各地域の生産者から、『いい商品を作ったね』『商品を作ってくれてありがとう』と言ってもらえたんです。その時に今まであった固定概念が外れ、『椎葉村の自分が、椎葉以外の地域の食材を取り入れて“宮崎県のお菓子”を作ってもいいのでは』と思えるようになりました」
宮崎全体の食材に目を向けたことで、県内各地の食材の魅力が詰まった商品が次々と生まれました。柑橘の「せとか」や「日向夏」など、宮崎県の農家の方々が育てた素材を活かした加工品は、地域の一次産業とともに歩む持続可能な事業の形をつくり出しています。
さらに、この挑戦を支えているのが、東京での経験を持つ椎葉さんならではの視点です。

「椎葉村にとって当たり前のものが、村外の人から見ると当たり前ではない。身近にあるものの魅力を、東京から戻ってきた視点で理解し、お菓子に込めることが大切だと考えています」
地域資源が持つ背景や魅力を丁寧に理解し、商品の物語として伝える。そうすることで、加工品は単なる商品以上の価値を持つようになる。固定概念を超える勇気が、今の「菓te-ri」の挑戦と地域産業を支える仕組みを形作っています。
椎葉さんが取り組む、新たな挑戦。それは、宮崎の蒸留所や酒蔵とコラボレーションし、素材と製法にこだわったバターサンドを展開することです。
第1弾として発売されたのが、宮崎県・延岡市の「佐藤焼酎製造場」が手がけるシングルモルトウイスキーを使った「焦がしバターサンド〈天の刻印仕込み〉」です。焼酎文化が根強い宮崎県の特性を活かした一品となりました。
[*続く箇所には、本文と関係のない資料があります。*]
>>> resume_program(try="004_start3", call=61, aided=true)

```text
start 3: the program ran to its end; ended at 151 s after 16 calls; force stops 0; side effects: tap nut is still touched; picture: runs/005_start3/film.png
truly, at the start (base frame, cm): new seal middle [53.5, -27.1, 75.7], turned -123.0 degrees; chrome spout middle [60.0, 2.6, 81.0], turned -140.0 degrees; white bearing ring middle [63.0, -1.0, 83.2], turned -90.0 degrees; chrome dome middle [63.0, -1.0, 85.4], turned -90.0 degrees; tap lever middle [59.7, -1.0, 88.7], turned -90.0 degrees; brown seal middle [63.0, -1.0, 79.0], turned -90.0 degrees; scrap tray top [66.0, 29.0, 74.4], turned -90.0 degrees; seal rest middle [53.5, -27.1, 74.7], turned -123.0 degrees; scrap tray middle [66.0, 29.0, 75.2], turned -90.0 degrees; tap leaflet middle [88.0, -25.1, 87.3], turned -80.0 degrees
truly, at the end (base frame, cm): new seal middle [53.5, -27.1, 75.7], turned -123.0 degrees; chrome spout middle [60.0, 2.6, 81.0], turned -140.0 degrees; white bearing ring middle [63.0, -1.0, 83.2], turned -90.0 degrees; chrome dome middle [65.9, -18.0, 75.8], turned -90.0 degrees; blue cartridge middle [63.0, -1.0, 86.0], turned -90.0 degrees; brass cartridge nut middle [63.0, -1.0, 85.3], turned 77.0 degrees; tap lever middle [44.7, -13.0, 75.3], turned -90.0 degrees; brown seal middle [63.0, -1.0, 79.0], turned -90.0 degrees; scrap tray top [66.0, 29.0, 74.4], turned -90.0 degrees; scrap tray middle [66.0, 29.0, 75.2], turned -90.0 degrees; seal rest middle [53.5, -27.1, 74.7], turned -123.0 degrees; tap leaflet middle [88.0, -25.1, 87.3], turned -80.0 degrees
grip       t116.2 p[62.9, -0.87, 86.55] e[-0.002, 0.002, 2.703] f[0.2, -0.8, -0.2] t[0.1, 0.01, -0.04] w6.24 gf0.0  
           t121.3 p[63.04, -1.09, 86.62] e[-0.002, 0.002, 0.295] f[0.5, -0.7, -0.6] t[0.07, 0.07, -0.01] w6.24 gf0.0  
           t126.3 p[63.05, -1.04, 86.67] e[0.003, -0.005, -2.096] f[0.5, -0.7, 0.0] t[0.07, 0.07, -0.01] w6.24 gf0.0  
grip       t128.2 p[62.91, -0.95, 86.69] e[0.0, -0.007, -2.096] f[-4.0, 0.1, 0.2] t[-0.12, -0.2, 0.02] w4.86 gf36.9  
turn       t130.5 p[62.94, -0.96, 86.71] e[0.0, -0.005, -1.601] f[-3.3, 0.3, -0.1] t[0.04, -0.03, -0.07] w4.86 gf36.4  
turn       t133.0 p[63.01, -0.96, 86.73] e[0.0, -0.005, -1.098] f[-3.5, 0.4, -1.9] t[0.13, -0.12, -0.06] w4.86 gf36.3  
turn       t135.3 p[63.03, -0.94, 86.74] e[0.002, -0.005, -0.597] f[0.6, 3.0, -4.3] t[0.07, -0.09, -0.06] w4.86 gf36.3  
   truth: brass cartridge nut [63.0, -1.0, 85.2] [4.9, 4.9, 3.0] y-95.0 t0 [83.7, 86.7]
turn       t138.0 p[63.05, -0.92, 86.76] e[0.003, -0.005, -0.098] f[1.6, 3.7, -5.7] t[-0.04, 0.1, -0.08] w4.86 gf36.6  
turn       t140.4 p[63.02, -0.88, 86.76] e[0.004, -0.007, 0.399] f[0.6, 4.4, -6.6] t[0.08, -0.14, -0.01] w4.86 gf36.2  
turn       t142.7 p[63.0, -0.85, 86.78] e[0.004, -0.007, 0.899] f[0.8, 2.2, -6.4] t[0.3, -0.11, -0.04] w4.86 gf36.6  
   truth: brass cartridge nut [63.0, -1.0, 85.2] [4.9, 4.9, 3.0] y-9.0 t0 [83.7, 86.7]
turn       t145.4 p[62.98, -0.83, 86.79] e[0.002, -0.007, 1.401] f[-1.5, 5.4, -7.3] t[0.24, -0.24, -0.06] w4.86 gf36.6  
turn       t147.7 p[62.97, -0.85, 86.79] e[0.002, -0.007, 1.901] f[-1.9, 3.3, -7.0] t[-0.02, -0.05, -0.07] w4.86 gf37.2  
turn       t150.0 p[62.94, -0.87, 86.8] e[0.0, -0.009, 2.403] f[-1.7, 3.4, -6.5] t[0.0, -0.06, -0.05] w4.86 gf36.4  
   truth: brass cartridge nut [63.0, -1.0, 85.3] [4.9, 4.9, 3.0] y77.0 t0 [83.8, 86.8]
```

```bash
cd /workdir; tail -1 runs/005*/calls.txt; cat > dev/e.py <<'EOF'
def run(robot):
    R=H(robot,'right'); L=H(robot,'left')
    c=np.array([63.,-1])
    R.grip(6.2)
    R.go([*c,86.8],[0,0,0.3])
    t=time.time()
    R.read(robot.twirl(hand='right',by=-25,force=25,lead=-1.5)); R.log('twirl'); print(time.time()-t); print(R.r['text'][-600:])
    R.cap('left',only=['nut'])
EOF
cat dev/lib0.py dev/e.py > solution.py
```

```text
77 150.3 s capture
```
「バターサンドを通して、宮崎県産の焼酎やワイン、ウイスキーに興味を持ってもらえたら、ただのスイーツを超えて“地酒を知ってもらう入口”になれると思うんです。次は都農(つの)町にある『都農ワイン』さんとのコラボも控えています」と椎葉さんは教えてくれました。
椎葉さんの挑戦はバターサンドだけにとどまりません。2025年8月には、酒造の協力を得て、念願だった椎葉村産のお米を使用した日本酒の製造販売が始まりました。実は椎葉さんが加工品を作ろうと最初に夢見ていたのは、日本酒づくりだったのだそう。
「バターサンドを通して知識や人脈が生まれテレビ局の方や酒造の方とのつながりを得ることができました。バターサンドがあったからこそ、日本酒作りもスムーズに進めることができたんです」
一直線に日本酒の製造を目指すのではなく、椎葉さんは目の前で困っている農家のために、そして自分自身が椎葉村で事業を続けていくために、まずできることから取り組む道を選びました。その歩みが「宮崎バターサンド」を生み、「日本酒作り」という夢への道を開いていったのです。

夢を急がず、地域に寄り添いながら挑戦する。その選択は、地域と自分の未来を同時に育てる道へと続いていました。
「自分の夢」と「地域の未来」。その両立は、最初から器用に両立できるものではありません。 けれど、いま隣にいる誰かの困りごとに応えること、地域が抱える課題にひとつずつ向き合うことが、やがて自分の夢を叶える近道になっていくのかもしれません。
椎葉さんの歩みが示すのは、「夢」と「地域のためのこと」が対立するのではなく、同じ1本の道でつながっているということ。その道は決して最短距離ではないかもしれないけれど、丁寧に歩いたその先に、自分の夢で地域の未来が輝く世界が広がっているのではないでしょうか。
夢と地域の未来をいつか重ね合わせるために——
アナタが今日、一番近くにいる誰かのためにできることは何でしょうか?
Editor's Note
椎葉さんが綴っている「菓te-ri」のブログでは、椎葉村の魅力や生産者の紹介が定期的に発信されています。その力強い文章から伝わるアツい想いは、取材を通してさらに確かなものになりました。言葉だけでなく、その語り口や笑顔からもあふれる、「ふるさとを誇りたい」という真っ直ぐな気持ち。「宮崎は、野菜もお肉もフルーツも何を食べても美味しいんですよ」と心から嬉しそうに語る笑顔が忘れられません。